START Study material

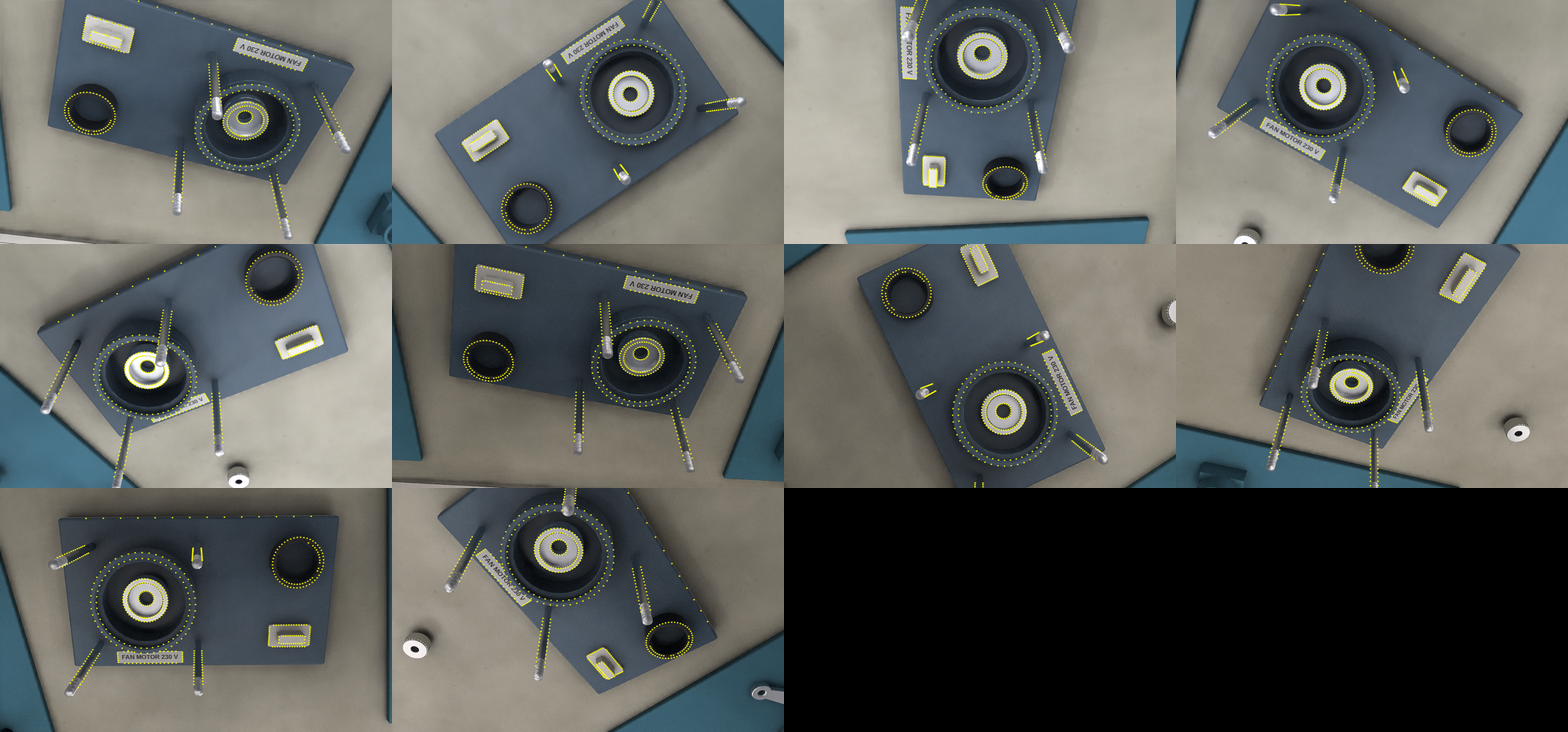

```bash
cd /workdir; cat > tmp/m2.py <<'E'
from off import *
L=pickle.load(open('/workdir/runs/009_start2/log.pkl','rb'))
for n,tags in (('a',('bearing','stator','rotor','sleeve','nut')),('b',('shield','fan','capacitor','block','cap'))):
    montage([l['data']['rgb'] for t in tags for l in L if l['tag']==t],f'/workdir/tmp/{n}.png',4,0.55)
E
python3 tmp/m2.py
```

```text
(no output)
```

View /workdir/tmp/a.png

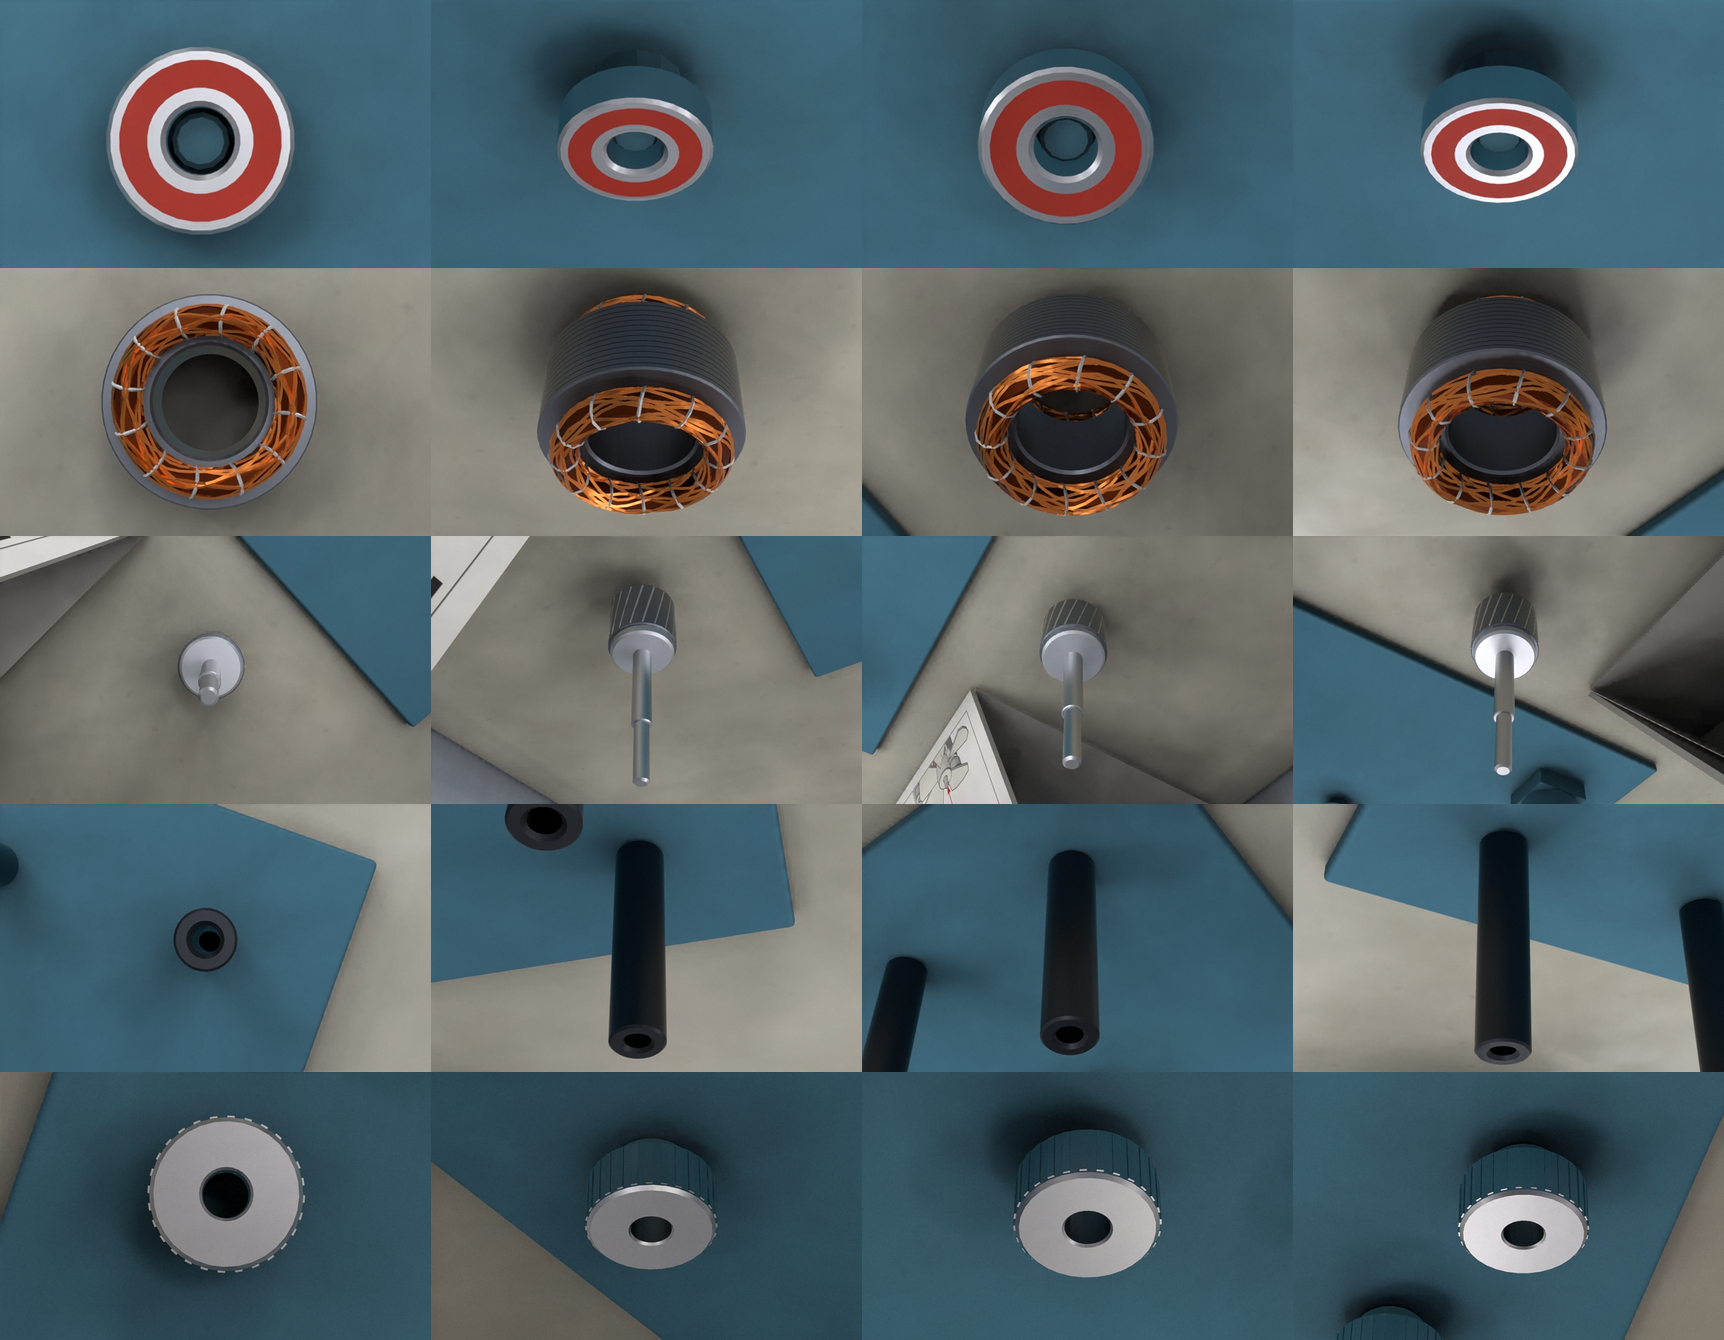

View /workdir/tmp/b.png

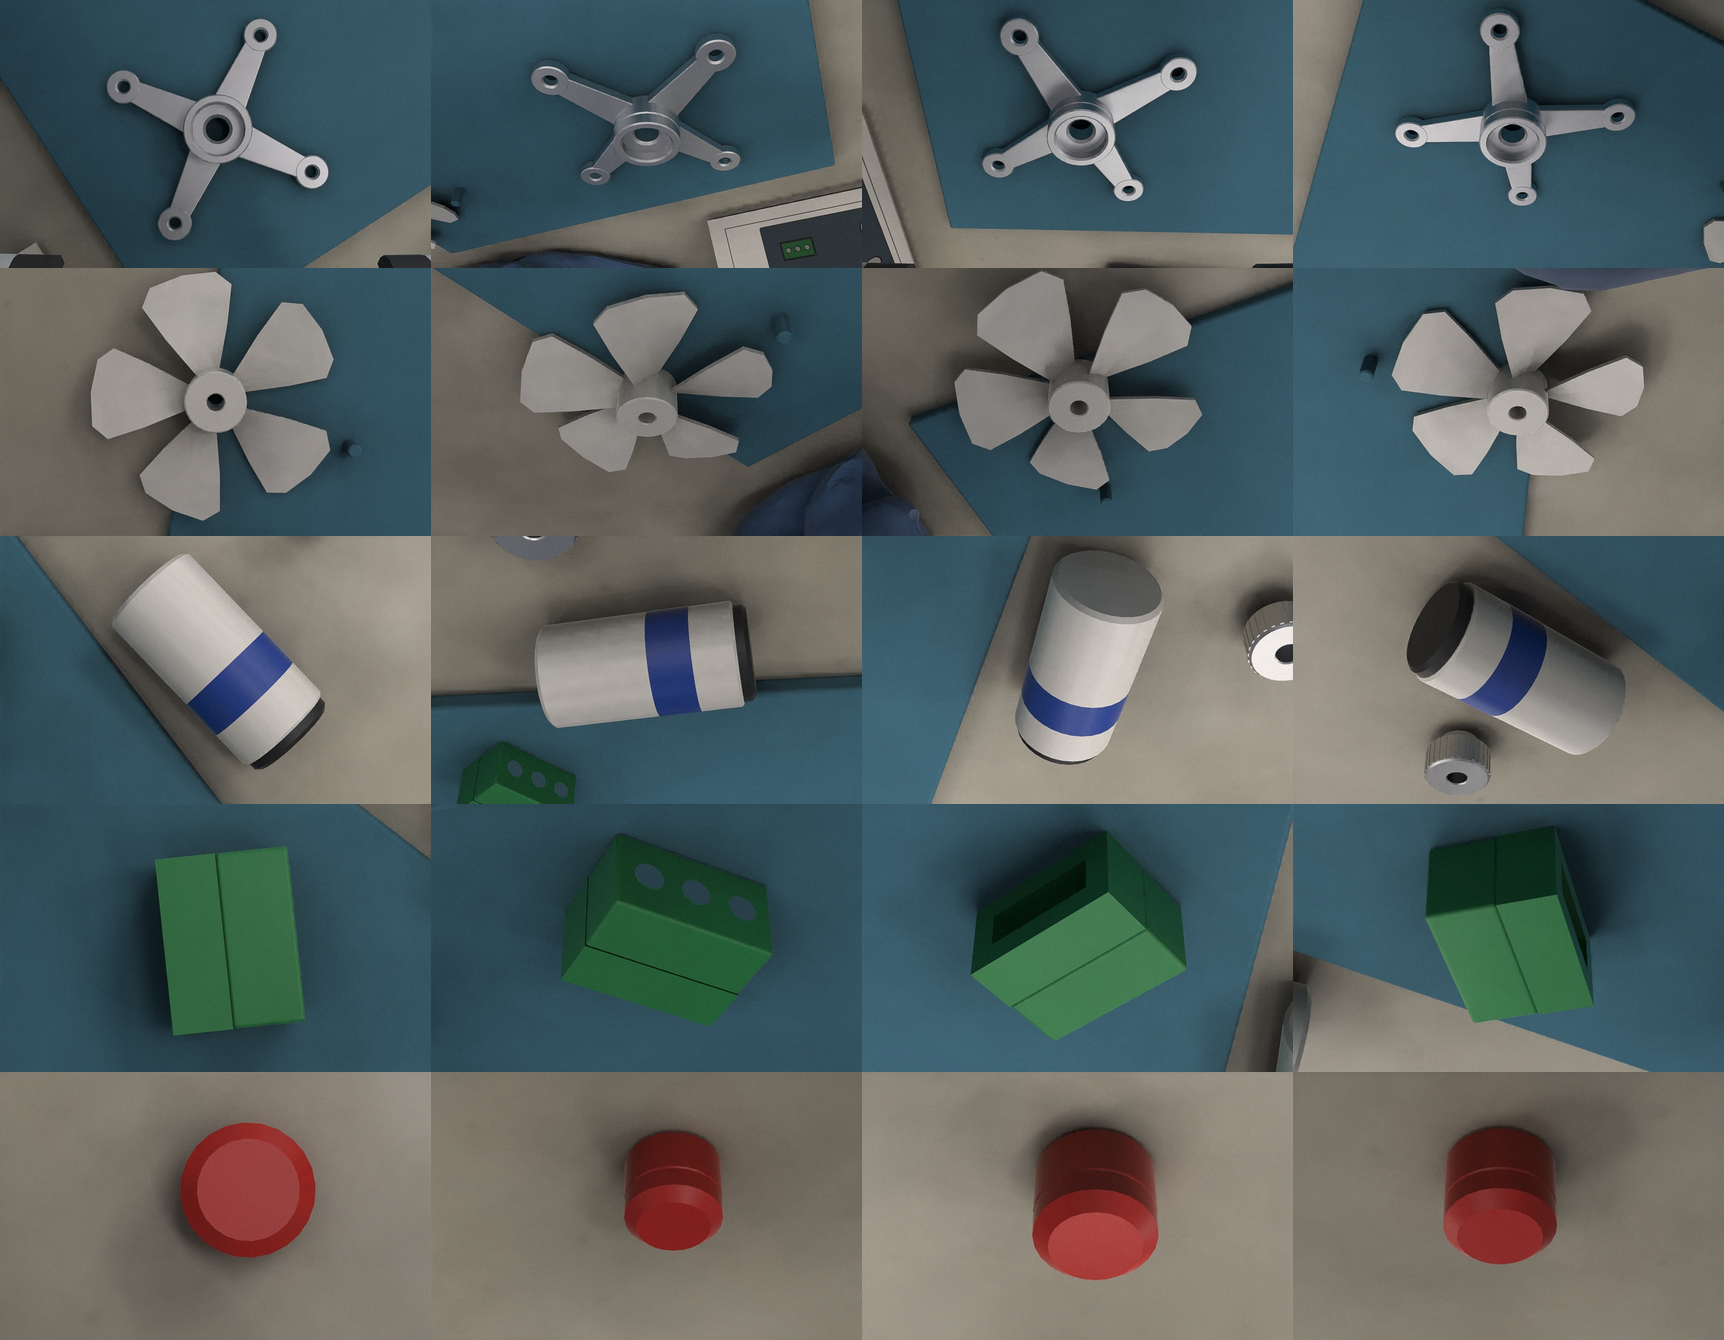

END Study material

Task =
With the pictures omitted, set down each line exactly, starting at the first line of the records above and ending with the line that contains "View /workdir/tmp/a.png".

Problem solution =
```bash
cd /workdir; cat > tmp/m2.py <<'E'
from off import *
L=pickle.load(open('/workdir/runs/009_start2/log.pkl','rb'))
for n,tags in (('a',('bearing','stator','rotor','sleeve','nut')),('b',('shield','fan','capacitor','block','cap'))):
    montage([l['data']['rgb'] for t in tags for l in L if l['tag']==t],f'/workdir/tmp/{n}.png',4,0.55)
E
python3 tmp/m2.py
```

```text
(no output)
```

View /workdir/tmp/a.png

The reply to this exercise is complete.